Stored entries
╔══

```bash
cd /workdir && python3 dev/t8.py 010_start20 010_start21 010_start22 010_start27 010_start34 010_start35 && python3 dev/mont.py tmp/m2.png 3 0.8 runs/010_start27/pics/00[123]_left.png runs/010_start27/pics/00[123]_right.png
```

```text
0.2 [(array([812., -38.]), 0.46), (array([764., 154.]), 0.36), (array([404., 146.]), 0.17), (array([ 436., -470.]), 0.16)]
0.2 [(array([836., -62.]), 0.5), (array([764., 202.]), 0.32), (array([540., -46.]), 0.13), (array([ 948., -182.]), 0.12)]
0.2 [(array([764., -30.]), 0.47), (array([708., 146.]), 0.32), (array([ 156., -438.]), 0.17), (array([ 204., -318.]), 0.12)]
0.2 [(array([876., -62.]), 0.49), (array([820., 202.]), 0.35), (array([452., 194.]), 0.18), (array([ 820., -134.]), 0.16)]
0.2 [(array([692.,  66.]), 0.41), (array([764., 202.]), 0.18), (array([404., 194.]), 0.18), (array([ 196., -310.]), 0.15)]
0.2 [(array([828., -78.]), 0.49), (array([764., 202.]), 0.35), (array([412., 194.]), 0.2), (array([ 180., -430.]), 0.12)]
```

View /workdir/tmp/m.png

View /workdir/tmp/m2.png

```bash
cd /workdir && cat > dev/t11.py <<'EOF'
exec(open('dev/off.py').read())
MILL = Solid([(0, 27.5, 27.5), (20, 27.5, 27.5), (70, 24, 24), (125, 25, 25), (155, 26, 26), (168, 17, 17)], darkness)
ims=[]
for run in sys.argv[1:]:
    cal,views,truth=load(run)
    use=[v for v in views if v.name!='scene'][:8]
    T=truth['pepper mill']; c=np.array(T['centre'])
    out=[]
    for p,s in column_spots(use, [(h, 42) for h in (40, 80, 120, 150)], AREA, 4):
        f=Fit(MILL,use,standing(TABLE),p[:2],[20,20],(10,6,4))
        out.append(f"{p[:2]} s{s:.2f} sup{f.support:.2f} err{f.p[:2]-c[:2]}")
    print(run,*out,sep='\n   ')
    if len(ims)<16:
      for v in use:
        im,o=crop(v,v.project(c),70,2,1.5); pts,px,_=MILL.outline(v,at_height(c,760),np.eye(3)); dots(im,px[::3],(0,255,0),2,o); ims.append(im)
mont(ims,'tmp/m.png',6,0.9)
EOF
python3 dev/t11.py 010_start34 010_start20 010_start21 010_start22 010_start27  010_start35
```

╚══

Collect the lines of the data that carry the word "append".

        out.append(f"{p[:2]} s{s:.2f} sup{f.support:.2f} err{f.p[:2]-c[:2]}")
        im,o=crop(v,v.project(c),70,2,1.5); pts,px,_=MILL.outline(v,at_height(c,760),np.eye(3)); dots(im,px[::3],(0,255,0),2,o); ims.append(im)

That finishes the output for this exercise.